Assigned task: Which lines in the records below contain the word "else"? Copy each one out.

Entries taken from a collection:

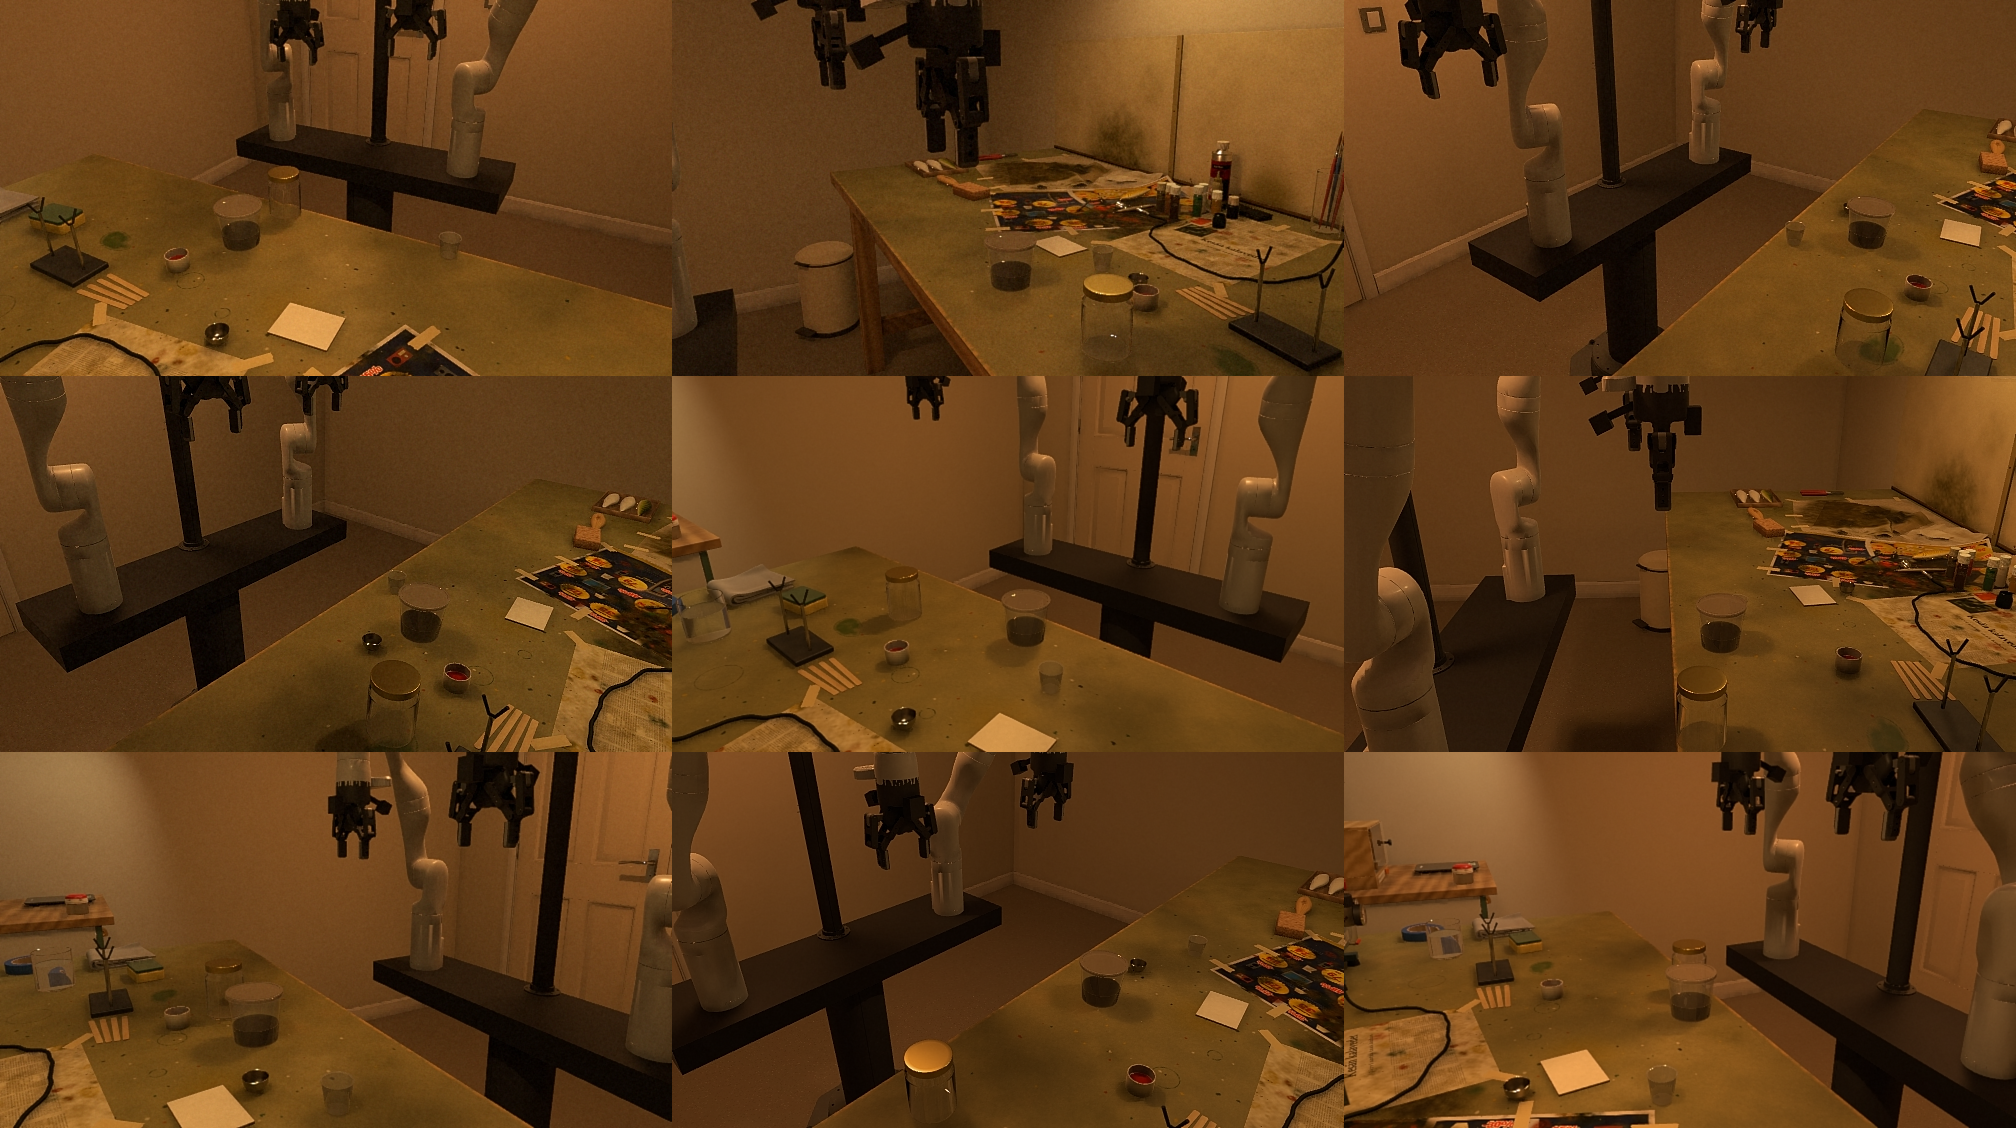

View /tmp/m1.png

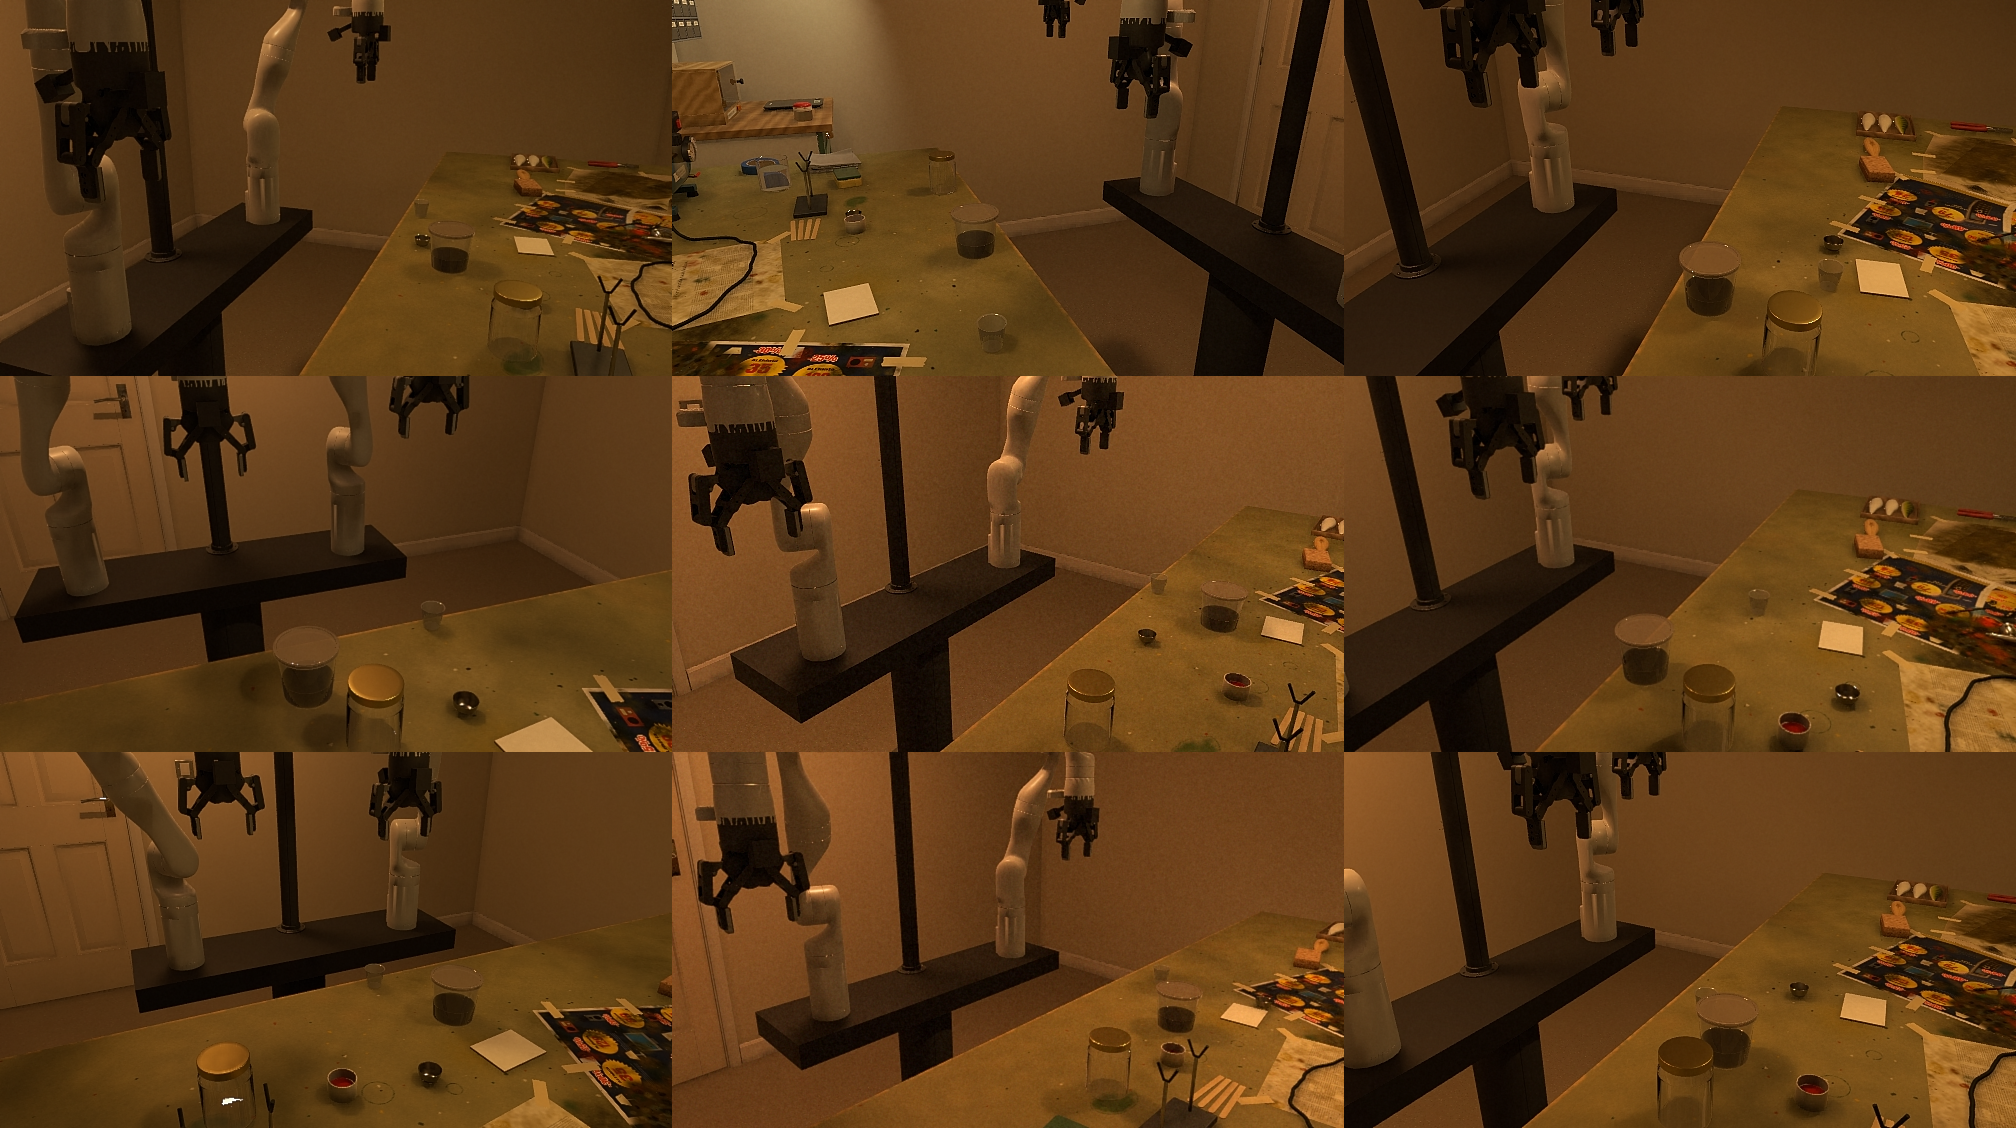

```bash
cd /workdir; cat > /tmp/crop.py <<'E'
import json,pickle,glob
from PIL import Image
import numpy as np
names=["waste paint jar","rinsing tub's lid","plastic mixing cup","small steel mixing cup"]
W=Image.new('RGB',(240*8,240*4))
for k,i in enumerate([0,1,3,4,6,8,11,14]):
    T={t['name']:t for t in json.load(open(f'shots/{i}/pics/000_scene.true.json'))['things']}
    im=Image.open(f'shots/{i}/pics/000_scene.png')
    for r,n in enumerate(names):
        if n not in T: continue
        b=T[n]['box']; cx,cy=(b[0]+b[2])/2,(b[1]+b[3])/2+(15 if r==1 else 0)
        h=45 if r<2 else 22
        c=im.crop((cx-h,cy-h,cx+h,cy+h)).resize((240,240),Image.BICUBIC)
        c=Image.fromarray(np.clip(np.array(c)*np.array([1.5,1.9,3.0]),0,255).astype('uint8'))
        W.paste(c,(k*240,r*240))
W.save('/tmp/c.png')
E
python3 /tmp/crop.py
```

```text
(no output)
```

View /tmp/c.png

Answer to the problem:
        b=T[n]['box']; cx,cy=(b[0]+b[2])/2,(b[1]+b[3])/2+(15 if r==1 else 0)
        h=45 if r<2 else 22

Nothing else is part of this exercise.